Question

How do you solve\[\dfrac{x}{{2x + 1}} + \left( {\dfrac{1}{4}} \right) = \dfrac{2}{{2x + 1}}\] and find any extraneous solutions?

Answer 1

Hint: We need to solve the equation to get an extraneous solution, which is a root of a transformed equation that is not a root of the original equation because it was excluded from the domain of the original equation. To check whether it is an extraneous solution or not by substituting the value into the original equation.

Complete step by step solution:
The given algebraic expression is performed to find an extraneous solution whether it occurs or not.
\[\dfrac{x}{{2x + 1}} + \left( {\dfrac{1}{4}} \right) = \dfrac{2}{{2x + 1}}\]
Take LCM on both sides of the equation, we have
\[\dfrac{{4x}}{{4(2x + 1)}} + \left( {\dfrac{{1(2x + 1)}}{{4(2x + 1)}}} \right) = \dfrac{{2(4)}}{{4(2x + 1)}}\]
By performing multiplication on both sides by\[4(2x + 1)\], we get
\[4x + 2x + 1 = 8\]
To simplify the algebraic expression, we have
\[
  6x + 1 - 8 = 0 \\
  6x - 7 = 0 \;
 \]
 To find the value of \[x\],
\[
  6x = 7 \\
  x = \dfrac{7}{6} \;
 \]
Therefore, the value of \[x = \dfrac{7}{6}\] is not an extraneous solution.
So, the correct answer is “\[x = \dfrac{7}{6}\]”.

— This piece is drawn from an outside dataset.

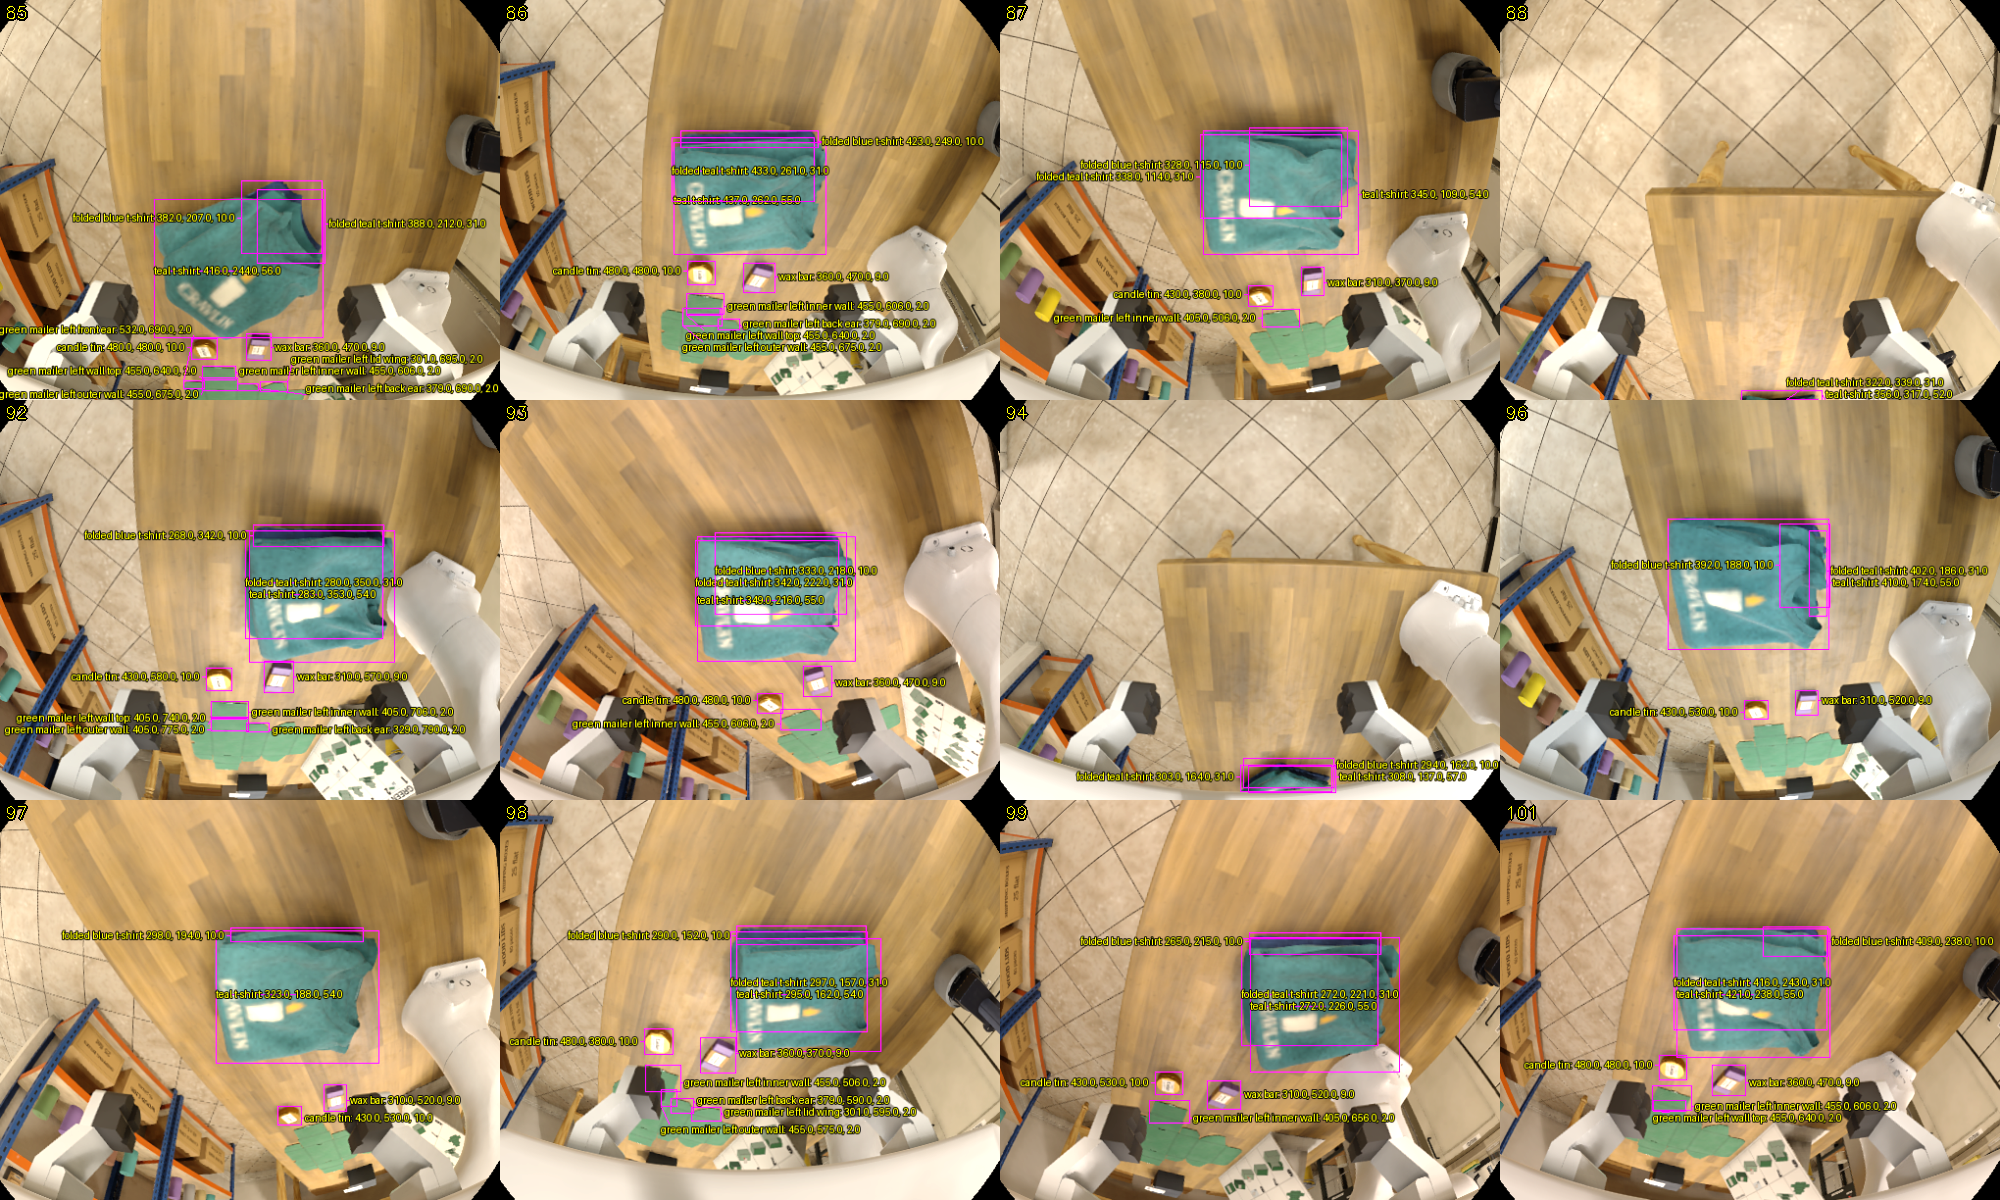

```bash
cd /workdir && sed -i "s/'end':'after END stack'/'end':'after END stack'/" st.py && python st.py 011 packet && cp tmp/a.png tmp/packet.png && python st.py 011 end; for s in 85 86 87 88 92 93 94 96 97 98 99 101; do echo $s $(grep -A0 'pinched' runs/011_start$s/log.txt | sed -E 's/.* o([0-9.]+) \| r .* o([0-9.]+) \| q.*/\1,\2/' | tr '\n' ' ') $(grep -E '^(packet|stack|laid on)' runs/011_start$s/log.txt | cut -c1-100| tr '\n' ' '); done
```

Note: To check whether it is an extraneous solution or not by substituting the value into the original equation. When the values are applied into the equation of both sides of is equal its extraneous otherwise not.
Hence, there is no extraneous solution

To determine if a solution is extraneous, we simply plug the solution into the original equation. If it makes a true statement, then it is not an extraneous solution.